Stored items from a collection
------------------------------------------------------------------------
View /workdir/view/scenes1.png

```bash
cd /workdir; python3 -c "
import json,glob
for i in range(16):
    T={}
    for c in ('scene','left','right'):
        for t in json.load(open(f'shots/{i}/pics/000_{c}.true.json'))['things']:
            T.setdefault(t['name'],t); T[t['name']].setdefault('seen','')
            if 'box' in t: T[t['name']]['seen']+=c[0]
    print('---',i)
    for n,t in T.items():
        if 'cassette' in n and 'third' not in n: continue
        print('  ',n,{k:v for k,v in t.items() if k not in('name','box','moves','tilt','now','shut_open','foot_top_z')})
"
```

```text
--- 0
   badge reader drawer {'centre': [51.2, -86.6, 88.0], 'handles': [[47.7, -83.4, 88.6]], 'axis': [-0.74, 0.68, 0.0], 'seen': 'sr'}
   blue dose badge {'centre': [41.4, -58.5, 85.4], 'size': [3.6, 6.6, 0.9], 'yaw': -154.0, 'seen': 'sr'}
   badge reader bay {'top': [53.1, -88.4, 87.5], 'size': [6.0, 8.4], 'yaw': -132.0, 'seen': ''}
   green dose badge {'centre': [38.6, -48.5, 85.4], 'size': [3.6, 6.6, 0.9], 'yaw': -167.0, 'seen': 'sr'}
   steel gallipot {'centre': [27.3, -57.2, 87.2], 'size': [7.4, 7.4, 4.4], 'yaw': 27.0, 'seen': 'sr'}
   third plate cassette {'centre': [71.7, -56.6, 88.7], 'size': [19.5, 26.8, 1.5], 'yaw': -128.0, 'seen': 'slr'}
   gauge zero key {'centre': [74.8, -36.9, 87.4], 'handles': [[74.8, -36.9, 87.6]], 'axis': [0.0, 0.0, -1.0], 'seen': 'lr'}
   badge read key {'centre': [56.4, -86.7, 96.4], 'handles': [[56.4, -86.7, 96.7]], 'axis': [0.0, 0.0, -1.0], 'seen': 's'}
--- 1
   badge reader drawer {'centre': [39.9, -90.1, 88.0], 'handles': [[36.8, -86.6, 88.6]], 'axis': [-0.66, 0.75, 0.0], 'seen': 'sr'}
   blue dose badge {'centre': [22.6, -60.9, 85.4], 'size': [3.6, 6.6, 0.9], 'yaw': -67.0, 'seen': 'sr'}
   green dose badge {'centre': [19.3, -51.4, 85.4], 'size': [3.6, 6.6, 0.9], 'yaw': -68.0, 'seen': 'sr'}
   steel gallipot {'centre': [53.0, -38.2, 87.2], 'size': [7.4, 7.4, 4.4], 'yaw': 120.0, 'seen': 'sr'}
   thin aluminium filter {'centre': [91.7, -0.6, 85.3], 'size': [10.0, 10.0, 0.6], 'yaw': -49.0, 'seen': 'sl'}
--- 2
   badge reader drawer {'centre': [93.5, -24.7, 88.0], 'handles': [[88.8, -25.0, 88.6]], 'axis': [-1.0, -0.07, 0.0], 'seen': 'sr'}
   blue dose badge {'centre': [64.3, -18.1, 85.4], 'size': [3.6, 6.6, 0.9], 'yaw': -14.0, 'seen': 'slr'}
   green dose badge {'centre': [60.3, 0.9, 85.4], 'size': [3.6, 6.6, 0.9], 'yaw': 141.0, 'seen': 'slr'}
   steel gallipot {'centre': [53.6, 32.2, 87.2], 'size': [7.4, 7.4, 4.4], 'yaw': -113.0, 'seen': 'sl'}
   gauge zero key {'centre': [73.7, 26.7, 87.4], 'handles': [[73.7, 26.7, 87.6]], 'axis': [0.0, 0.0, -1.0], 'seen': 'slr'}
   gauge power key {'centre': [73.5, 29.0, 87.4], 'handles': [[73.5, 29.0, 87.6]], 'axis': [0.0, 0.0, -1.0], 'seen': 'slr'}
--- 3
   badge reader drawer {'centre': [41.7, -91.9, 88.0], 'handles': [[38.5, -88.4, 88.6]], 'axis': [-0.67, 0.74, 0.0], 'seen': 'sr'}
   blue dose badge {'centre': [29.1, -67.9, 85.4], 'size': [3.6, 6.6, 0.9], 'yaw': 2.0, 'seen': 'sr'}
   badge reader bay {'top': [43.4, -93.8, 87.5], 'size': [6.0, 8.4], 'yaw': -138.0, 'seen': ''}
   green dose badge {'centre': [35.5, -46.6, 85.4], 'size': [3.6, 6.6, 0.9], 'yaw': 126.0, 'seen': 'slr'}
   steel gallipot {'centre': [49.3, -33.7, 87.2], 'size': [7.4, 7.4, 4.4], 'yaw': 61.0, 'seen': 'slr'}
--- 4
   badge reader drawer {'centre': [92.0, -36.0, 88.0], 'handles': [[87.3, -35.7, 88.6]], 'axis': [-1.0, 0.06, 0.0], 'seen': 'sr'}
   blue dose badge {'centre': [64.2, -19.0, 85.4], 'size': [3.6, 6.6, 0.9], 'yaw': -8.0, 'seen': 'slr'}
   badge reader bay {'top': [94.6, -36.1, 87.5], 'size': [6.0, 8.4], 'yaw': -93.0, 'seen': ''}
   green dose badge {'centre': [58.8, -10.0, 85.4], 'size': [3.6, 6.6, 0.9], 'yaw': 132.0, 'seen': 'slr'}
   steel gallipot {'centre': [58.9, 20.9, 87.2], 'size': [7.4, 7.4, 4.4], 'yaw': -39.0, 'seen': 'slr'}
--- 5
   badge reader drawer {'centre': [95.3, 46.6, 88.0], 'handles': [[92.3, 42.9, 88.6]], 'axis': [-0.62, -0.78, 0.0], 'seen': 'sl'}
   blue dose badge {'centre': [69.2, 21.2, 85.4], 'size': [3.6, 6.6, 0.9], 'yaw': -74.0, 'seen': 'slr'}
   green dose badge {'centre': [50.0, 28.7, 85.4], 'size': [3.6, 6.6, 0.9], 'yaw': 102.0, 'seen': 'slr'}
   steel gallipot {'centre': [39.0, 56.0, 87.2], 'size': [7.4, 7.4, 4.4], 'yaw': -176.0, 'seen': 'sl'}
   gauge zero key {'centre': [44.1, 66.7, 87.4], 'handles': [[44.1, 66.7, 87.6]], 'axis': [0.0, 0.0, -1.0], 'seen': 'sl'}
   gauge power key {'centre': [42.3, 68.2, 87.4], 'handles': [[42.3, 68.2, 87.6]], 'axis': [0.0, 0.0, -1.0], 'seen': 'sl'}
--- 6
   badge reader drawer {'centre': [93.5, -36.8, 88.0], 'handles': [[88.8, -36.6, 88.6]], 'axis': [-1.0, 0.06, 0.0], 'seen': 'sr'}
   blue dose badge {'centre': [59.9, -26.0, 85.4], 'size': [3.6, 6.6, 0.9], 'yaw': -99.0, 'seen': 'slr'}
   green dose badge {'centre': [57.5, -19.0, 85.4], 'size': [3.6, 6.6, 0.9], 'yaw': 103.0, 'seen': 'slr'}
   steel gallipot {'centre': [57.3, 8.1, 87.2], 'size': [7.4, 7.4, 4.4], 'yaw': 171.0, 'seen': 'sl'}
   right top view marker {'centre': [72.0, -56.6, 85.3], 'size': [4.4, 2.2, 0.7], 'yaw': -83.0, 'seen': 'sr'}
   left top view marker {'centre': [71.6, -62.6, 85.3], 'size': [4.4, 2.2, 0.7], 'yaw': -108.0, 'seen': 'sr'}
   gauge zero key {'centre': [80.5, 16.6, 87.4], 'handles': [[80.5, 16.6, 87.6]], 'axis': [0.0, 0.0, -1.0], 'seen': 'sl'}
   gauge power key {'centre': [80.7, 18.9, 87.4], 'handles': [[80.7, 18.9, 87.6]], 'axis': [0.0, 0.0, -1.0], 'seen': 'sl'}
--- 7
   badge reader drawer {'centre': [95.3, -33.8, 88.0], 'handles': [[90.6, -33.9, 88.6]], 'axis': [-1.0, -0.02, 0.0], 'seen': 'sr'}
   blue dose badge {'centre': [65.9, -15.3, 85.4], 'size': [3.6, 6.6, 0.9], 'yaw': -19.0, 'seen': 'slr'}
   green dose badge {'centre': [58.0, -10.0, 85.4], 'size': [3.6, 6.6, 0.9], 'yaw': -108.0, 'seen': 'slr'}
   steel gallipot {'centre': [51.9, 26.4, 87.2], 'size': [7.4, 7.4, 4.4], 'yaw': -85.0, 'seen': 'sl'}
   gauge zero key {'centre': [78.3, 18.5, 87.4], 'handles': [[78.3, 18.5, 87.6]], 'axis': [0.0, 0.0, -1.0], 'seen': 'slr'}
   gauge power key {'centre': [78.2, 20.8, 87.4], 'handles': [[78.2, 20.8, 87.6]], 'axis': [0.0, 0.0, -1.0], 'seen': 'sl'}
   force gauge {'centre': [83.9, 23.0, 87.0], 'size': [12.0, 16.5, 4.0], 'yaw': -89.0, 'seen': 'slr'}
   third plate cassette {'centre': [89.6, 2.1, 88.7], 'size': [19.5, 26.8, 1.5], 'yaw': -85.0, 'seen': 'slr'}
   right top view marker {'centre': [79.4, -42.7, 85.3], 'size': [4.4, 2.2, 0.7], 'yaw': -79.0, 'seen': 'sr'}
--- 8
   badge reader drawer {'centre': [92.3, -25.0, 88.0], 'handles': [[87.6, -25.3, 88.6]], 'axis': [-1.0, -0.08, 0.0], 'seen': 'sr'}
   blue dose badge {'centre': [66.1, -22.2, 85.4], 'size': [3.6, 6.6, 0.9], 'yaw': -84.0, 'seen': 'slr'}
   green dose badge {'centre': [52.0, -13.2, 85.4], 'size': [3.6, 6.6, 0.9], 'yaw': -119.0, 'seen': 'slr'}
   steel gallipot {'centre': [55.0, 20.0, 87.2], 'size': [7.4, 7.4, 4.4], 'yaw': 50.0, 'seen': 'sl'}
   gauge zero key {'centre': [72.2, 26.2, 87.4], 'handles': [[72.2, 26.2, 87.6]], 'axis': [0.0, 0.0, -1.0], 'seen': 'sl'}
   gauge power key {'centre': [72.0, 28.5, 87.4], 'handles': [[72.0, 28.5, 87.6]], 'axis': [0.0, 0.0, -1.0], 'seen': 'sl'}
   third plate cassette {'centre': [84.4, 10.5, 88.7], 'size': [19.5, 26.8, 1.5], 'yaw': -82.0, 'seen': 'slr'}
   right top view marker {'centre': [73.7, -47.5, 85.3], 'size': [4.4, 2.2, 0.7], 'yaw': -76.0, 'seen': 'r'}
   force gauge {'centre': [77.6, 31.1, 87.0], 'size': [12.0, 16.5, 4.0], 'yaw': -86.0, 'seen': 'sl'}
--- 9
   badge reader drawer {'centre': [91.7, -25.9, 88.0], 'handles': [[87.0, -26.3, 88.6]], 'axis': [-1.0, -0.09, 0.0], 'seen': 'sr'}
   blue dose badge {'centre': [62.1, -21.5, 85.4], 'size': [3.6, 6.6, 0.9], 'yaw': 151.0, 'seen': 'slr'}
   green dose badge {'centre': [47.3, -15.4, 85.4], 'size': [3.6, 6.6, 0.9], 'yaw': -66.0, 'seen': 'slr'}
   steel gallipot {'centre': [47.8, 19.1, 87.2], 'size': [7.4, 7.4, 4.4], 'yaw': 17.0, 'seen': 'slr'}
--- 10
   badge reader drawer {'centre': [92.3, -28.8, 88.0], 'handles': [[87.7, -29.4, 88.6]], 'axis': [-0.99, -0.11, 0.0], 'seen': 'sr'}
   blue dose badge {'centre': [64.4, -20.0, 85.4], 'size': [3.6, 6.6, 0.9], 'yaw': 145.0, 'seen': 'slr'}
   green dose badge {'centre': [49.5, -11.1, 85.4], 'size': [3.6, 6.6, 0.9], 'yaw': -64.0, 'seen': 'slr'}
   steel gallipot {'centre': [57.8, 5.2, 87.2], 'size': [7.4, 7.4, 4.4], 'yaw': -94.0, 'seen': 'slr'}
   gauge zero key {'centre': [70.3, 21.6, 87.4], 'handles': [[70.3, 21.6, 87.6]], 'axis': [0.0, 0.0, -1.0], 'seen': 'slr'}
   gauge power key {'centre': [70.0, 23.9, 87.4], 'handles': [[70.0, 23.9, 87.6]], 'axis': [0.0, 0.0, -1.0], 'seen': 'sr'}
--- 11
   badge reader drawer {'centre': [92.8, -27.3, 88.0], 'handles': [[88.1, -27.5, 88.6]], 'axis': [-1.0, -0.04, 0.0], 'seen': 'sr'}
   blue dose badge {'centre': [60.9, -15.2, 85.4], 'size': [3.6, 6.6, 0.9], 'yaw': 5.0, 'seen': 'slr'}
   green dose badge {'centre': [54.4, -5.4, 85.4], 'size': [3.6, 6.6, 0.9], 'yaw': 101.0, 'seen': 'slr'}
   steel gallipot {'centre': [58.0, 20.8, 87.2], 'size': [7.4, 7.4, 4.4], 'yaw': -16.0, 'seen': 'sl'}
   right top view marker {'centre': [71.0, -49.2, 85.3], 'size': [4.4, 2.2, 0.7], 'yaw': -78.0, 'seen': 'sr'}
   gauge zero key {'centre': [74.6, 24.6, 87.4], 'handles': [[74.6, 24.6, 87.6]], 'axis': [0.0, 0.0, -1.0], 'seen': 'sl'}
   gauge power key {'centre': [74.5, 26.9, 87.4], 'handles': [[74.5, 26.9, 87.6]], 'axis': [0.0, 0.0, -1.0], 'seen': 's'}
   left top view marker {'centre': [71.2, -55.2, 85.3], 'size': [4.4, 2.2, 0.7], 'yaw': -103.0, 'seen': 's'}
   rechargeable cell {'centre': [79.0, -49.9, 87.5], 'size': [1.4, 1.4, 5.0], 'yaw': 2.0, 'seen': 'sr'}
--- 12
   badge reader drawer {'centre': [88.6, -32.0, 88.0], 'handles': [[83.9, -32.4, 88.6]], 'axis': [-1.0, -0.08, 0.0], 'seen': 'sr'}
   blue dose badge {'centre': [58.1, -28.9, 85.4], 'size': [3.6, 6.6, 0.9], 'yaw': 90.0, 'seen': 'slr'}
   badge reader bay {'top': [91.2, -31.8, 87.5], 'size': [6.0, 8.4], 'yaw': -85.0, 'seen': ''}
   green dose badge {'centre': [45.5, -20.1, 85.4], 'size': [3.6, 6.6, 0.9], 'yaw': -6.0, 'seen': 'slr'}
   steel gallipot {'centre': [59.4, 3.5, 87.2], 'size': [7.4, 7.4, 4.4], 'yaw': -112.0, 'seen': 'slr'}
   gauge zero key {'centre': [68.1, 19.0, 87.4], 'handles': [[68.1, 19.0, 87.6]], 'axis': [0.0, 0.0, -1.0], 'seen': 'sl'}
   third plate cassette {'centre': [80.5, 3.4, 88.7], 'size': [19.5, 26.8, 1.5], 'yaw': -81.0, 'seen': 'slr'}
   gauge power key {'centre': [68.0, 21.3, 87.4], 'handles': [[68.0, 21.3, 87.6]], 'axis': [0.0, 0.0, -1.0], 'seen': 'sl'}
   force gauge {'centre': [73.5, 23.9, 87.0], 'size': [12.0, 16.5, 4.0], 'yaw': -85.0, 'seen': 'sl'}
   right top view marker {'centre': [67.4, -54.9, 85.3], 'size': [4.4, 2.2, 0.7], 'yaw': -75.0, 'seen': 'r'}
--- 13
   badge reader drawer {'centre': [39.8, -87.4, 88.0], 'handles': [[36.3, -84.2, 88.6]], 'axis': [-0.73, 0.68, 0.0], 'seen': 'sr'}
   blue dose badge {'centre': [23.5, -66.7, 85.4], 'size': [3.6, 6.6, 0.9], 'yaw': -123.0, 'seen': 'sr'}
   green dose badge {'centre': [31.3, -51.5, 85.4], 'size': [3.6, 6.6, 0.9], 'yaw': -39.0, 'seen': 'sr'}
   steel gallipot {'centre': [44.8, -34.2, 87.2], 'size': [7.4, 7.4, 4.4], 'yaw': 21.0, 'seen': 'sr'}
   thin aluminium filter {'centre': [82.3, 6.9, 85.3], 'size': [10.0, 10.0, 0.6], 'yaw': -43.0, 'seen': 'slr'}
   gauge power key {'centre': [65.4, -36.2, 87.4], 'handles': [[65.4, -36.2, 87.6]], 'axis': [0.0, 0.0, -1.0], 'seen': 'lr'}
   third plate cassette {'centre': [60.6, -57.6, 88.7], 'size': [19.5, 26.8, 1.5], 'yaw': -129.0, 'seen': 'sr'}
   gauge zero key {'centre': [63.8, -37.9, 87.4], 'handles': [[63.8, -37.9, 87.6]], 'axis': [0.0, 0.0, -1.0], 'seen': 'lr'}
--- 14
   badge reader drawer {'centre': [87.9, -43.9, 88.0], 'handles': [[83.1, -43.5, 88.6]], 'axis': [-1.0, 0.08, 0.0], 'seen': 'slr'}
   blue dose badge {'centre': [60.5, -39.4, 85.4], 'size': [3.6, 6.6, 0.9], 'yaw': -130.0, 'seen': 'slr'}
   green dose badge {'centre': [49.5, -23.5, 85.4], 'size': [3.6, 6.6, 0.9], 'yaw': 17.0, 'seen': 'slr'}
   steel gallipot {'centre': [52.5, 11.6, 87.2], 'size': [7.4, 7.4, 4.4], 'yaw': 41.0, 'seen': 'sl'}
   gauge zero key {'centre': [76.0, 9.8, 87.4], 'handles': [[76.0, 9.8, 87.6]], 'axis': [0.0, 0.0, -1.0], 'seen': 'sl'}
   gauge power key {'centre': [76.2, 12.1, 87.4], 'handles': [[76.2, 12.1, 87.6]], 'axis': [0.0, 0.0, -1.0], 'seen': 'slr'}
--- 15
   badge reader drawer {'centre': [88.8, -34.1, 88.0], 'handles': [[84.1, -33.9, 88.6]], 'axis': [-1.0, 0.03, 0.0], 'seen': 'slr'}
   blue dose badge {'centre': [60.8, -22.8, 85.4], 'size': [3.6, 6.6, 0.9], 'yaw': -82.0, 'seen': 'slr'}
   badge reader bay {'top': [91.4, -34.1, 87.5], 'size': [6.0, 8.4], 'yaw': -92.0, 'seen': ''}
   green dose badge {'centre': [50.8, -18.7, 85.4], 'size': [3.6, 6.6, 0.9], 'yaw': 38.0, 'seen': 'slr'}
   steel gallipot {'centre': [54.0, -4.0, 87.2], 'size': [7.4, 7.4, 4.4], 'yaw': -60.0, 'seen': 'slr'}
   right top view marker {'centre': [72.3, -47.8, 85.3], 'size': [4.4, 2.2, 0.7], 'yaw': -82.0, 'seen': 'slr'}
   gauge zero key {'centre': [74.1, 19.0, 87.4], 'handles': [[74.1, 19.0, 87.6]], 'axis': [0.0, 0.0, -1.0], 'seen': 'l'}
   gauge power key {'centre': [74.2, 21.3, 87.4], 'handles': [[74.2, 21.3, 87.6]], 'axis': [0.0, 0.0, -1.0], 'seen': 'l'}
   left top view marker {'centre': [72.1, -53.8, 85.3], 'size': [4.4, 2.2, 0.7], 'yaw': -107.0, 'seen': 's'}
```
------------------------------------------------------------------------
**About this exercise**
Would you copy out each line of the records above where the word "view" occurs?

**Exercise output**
View /workdir/view/scenes1.png
   right top view marker {'centre': [72.0, -56.6, 85.3], 'size': [4.4, 2.2, 0.7], 'yaw': -83.0, 'seen': 'sr'}
   left top view marker {'centre': [71.6, -62.6, 85.3], 'size': [4.4, 2.2, 0.7], 'yaw': -108.0, 'seen': 'sr'}
   right top view marker {'centre': [79.4, -42.7, 85.3], 'size': [4.4, 2.2, 0.7], 'yaw': -79.0, 'seen': 'sr'}
   right top view marker {'centre': [73.7, -47.5, 85.3], 'size': [4.4, 2.2, 0.7], 'yaw': -76.0, 'seen': 'r'}
   right top view marker {'centre': [71.0, -49.2, 85.3], 'size': [4.4, 2.2, 0.7], 'yaw': -78.0, 'seen': 'sr'}
   left top view marker {'centre': [71.2, -55.2, 85.3], 'size': [4.4, 2.2, 0.7], 'yaw': -103.0, 'seen': 's'}
   right top view marker {'centre': [67.4, -54.9, 85.3], 'size': [4.4, 2.2, 0.7], 'yaw': -75.0, 'seen': 'r'}
   right top view marker {'centre': [72.3, -47.8, 85.3], 'size': [4.4, 2.2, 0.7], 'yaw': -82.0, 'seen': 'slr'}
   left top view marker {'centre': [72.1, -53.8, 85.3], 'size': [4.4, 2.2, 0.7], 'yaw': -107.0, 'seen': 's'}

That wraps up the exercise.